Value the things that you have and the people you have. You can never, never know when it's too late and then you will regret those bad things you have said, or the good things you haven't done. Next time you notice you are going to say something bad, think again. Think if that person would not be her in the next day and you couldn't fix it. In any way. You couldn't say anything. And the last word was in your hands, but you used it wrong. There's no reason to be mean or rude. I don't want to be hypocritical and only lecture you about this. I am also trying to be better at this myself too. Tell people how much you care about them and just think if there wouldn't be a tomorrow?
Well, I got more and more melancholy after dad passing away. He left me a huge debt. Hundreds of thousands, maybe even millions of euros. As an only child, I'd be the one to pay. I don't even have the money to go to my own dad's funeral. Gratefuly, my grandfather (from moms side) hired us a lawyer. Someone in greece said that I have to be there in 10 days to refuse the offer. Where the hell should we get the money for that? Luckyly the lawyer sorted things out and I didn't have to pay
I was starting to get more and morred depressed when I looked to the mirror. I wasn't pleased with how I looked. Too fat. Too ugly. Just too...bad. I started to try lose some wight but couldn't do it. I started to try to throw up but I couldn't do that either. I was just bad in everything I tried. I started to cut again.

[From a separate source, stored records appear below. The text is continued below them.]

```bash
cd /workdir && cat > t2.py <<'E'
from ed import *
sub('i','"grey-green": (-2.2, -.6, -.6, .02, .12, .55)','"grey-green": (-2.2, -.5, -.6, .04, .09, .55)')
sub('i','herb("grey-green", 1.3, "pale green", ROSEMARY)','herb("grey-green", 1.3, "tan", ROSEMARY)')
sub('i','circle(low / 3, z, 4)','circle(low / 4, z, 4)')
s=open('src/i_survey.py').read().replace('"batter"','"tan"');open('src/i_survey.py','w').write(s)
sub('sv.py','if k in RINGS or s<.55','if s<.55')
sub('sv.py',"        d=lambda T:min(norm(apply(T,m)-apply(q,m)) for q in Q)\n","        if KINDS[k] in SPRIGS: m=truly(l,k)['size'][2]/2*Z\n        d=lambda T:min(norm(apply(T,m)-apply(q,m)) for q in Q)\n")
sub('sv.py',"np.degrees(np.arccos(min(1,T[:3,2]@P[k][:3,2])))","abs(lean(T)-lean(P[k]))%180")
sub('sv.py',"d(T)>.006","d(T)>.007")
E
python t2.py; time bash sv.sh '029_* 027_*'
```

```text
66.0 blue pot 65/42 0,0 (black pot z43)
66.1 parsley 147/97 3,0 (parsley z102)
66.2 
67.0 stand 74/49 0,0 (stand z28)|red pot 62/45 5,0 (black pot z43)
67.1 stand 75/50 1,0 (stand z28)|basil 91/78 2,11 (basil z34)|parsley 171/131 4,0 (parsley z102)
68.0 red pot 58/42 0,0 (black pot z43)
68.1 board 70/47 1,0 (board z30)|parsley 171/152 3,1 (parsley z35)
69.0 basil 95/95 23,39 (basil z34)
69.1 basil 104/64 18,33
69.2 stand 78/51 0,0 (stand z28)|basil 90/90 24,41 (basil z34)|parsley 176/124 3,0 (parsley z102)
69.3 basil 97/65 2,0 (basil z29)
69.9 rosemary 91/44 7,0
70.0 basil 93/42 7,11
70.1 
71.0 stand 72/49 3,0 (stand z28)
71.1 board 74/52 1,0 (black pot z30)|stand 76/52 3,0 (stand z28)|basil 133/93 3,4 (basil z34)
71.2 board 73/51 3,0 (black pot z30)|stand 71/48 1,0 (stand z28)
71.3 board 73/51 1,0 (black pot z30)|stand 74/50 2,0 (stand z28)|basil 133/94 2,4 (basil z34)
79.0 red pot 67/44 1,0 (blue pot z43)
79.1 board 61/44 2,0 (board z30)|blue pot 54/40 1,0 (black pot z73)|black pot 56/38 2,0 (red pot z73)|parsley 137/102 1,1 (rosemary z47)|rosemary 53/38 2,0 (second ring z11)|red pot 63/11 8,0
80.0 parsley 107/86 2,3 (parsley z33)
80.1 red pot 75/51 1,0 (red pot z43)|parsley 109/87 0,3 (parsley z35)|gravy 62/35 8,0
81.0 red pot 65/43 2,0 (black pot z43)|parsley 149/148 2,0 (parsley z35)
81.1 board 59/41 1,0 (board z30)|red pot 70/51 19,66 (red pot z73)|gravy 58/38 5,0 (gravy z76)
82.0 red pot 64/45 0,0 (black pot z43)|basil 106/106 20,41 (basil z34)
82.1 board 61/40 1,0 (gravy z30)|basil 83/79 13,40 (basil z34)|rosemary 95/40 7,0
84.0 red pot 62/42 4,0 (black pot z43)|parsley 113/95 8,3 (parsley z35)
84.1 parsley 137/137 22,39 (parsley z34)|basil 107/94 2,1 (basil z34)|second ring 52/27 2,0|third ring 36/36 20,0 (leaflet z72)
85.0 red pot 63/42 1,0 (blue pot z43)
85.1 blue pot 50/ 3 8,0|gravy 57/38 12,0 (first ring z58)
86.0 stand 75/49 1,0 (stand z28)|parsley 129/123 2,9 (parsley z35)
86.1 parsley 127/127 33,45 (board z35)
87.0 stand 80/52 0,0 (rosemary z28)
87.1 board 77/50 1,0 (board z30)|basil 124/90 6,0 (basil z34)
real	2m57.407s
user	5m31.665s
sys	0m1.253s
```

My friends changed. My family changed. My school changed. I changed. About everything around me changed excpect for My Chemical Romance. The pattern never changes, I'm going to f**k rise against. I'm not okay but maybe I don't even have to be. I'm not correct but I have the right to be confused. Because of My Chemical Romance inside of me burst in to flames this small feeling that screams "Here I am and f**k you if you don't understand me." I have started to have own opinions and own way of doing things. I'm tired of hearing how I just can't have that much make up in my face or how I just can't listen underOATH unless feeling annoyed. I can put as much make up in my face as I want and listen to underOATH when ever I want, it's my face and this is my life and I'm going to live it.
Actually yes, I am afraid to keep on living and yes, most definitely I am afraid to walk this world alone but you know what? Whatever happens I am not going to be alone. I will always find My Chemical Romance next to me. It doesn't betray me and it doesn't judge or critisize me. I grow and change and love and hate but it stays beside me. It's something I don't have to dress up for. It's there for me no matter what I look like.
Yes. I still think life is shitty. But I'm going to live it anyway.